The way I see it, this was an adventure for three reasons:
- It was terrifying. The poor bugger must have been out of his mind with fear at various points.
- It was stupid. It required an impressive amount of creative reinterpretation of the apparent facts (where most of us would say, “heh, okay, that’s impossible”) and trying to do it anyway – which to outsiders is often labelled “stupidity.” More on that in a minute.
- It went wrong. It’s not an adventure if it all goes according to plan. Adventures don’t have a script. You are a paper boat bobbing on a roaring ocean of Oh God What Now. That’s the hallmark of a true adventure.

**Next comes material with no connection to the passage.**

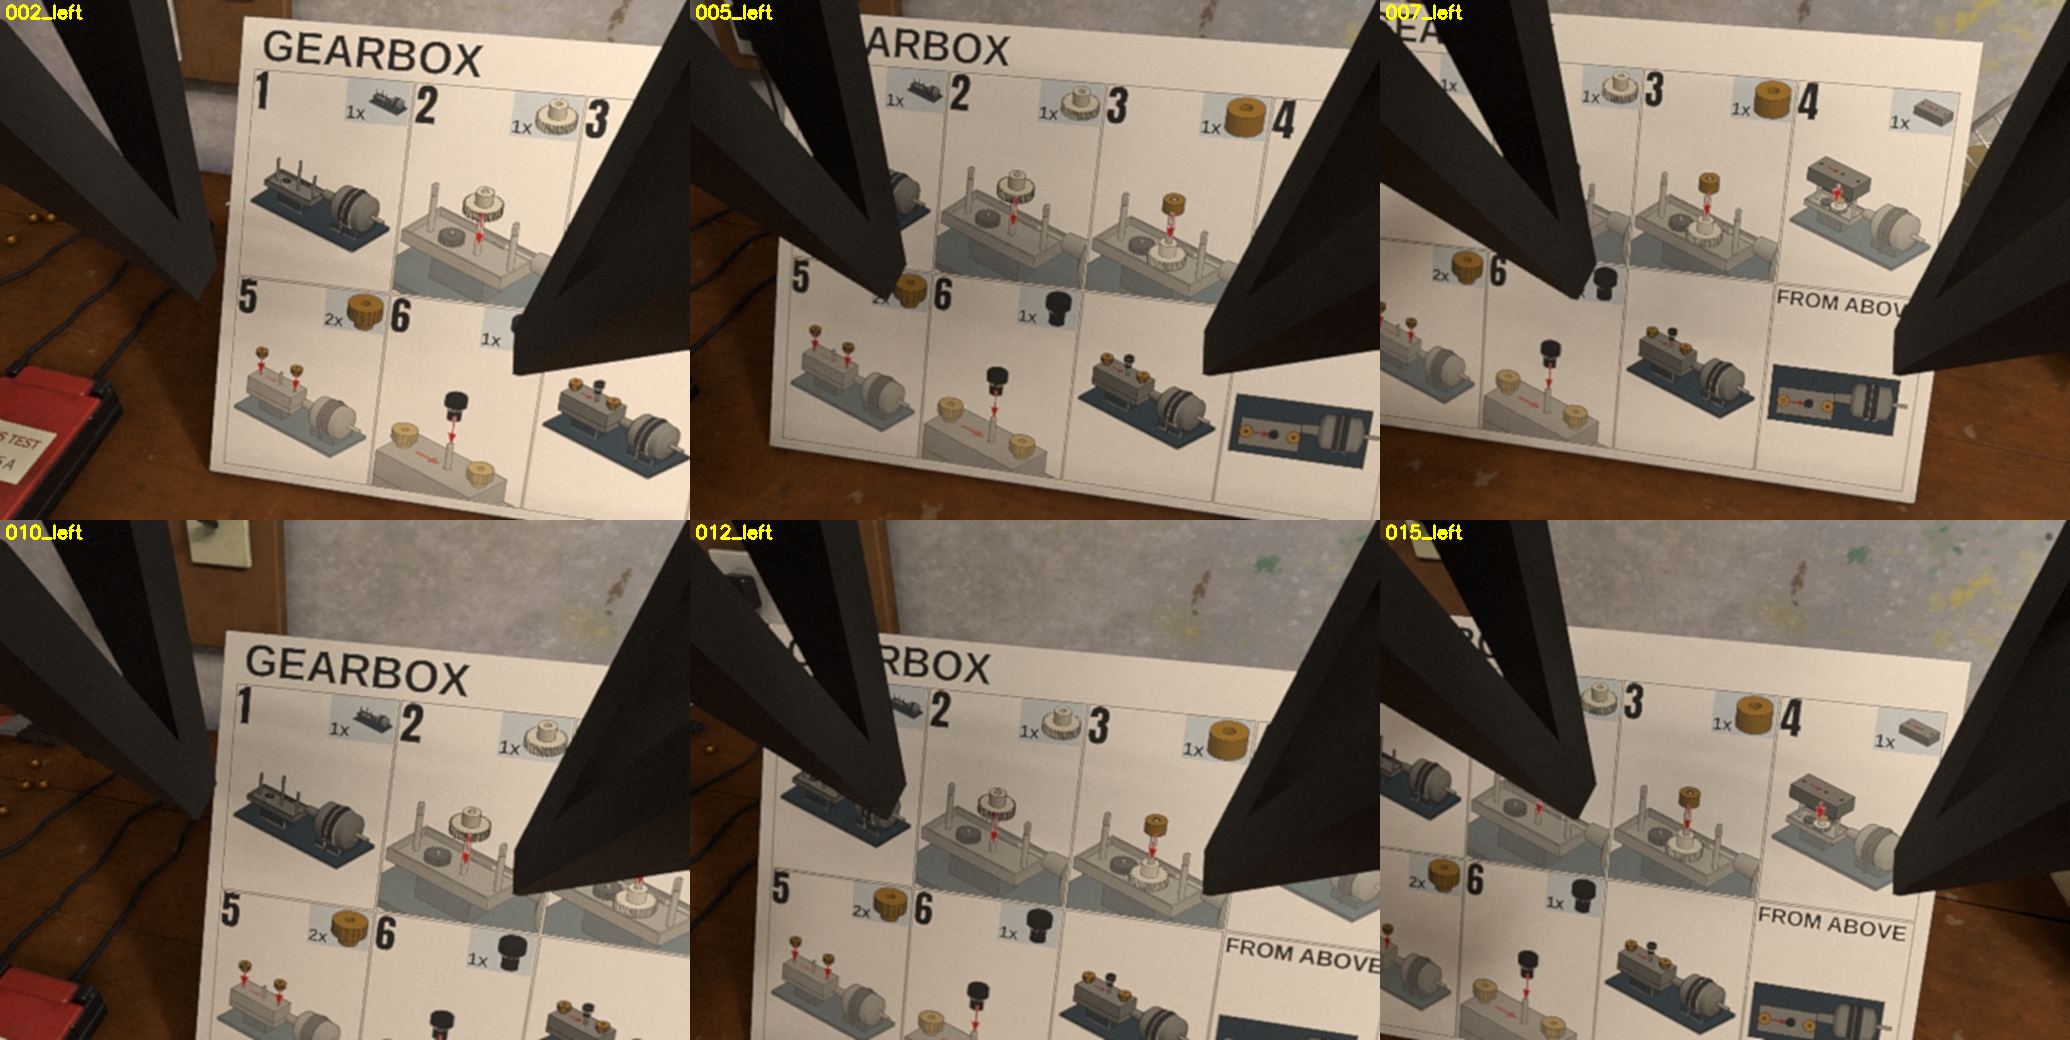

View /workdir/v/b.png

So, with this in mind, I can finally define adventure as follows:
A word on defining “stupidity”:
In today’s world, this is a negative term, meaning “ill-thought-out” or “lacking smarts”. However, it’s also often used to denote things that look absurd to an outsider until they have the reasoning explained to them in great detail, at which point they get reluctantly won over, and say something like, “You know, that’s totally insane and I love it.”
That’s my definition of stupidity here.
It means “I know I look daft, but that’s not the point. You’d love the point, trust me.”
A word on defining “disaster”:
This really means “things not going to plan.” Real disaster isn’t funny, obviously – but this definition covers the entire scale of not-to-plan-ness, from exciting, enlightening serendipity to fate-cursing misfortune.
Using this Venn diagram, it’s easy to determine if you’re having an adventure or not.
If you’re fearful and everything’s going wrong but you’re not having any fun in the process, you’re a masochist and should immediately find the nearest pub and reassess everything.
If you’re appreciating, or will someday appreciate, the delicious, life-enriching absurdity of it all, and you’re also a bit terrified, but so far, everything has gone 100% according to the plan you created before you set out, sorry, it’s not an adventure yet – but I sincerely hope things are about to go tits-up for you, because you’ve worked hard and you deserve it.
And if you’re doing something entertainingly daft and things are going hilariously wrong but you’re not actually afraid? Well, you’re a wuss. You’re not even trying. So scale up the challenge until your bowels turn to water and your knees tremble: that’s the sign you’re on the cusp of a good, solid adventure.
OK, back to the railway lines.
How does this rank, this thing I’m doing next week? Let’s see:
- Am I afraid? Yes. A bit. This walk next week will involve three days of covering 25 miles a day on foot, and I’m currently only fit enough to cover maybe 15 miles without really starting to suffer. This walk feels physically beyond me. I’m doing it anyway, to find out if I’m right or not. That’s what adventurers would do, so I’m going to pretend I’m one as well. I’m dreading doing it.
- Is it stupid? Pretty stupid, yes. I’m sleeping in a variety of absurd places in my bivvy bag, so it’s my first microadventure of the year, and the temperature’s only a few degrees above freezing. (I’ve experienced worse, thankfully). One of my sleeping-spots is on the outskirts of Hull. I’m sleeping outside, in Hull. That fulfils all sorts of other definitions of stupid (and afraid). But I have a plan for keeping safe.
- Will it go to plan? Regarding sleeping outside in Hull, yes, yes I hope that part goes exactly to plan, even if that means I miss my chance of having an adventure during that bit. But away from Hull, as I haul my weary bones up the Trans-Pennine Way all the way up to York, I’m open to as much creative misadventure as possible. I will gladly take it on the chin so I can blog about it later. Fate, I am a blank canvas. Paint your misery all over me.
So no, it’s not an adventure yet.
But hopefully, it might turn out to be one.